Union Government makes a change of plan

Tuesday, 20th October 2020

The Centre seems to drop its previously chalked out strategy for setting a floor for the “significant beneficial ownership” and as per the change of strategy foreign direct investment (FDI) proposals that come with even the tiniest Chinese holding will have to have an approval from the government.


In the month of April, at the time of approval of the plan for the screening of Foreign Direct Investment proposals from neighboring countries falling in vicinity to the border, the government had put across two options- one, setting the threshold at 10% (as per the provision included in the Companies Act) or at 25% (as per the prescription included in the Prevention of Money Laundering Act).


 However after six months, post several rounds of meetings and discussions, the outlook seems to have undergone a change. “The (Cabinet) decision did not mention a minimum or maximum limit. So, even it is a small fraction, it will be covered,” said a government official to the TOI.


Threshold for the “significant beneficial ownership” was directed towards ensuring that the China-owned companies weren’t entering India through any third country like Mauritius or Singapore.
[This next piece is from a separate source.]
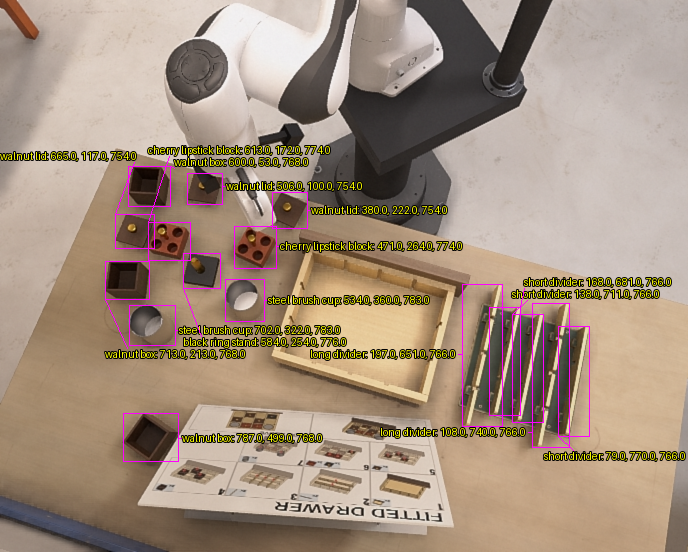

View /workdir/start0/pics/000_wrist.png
This change of plan on the part of the government is being monitored closely by the various start-ups like BigBasket, Zomato, Paytm that come with Chinese investment. Many other proposals too are waiting for government approval.


Sources revealed that a meeting was held this week between several ministerial groups and the guidelines to be followed by the various ministries of the country ranging from telecom to industry to power to the commerce were discussed and framed

 “These will be guidelines to guide ministries on proposals, they will not be binding,” said an official in this context.


Officials further informed that they are in the process of finalizing the guidelines in a couple of days, of which the FDI flow chains from Hong Kong would be a part. However, the Taiwanese investments, they said, are likely to be kept out of the need for mandatory clearance.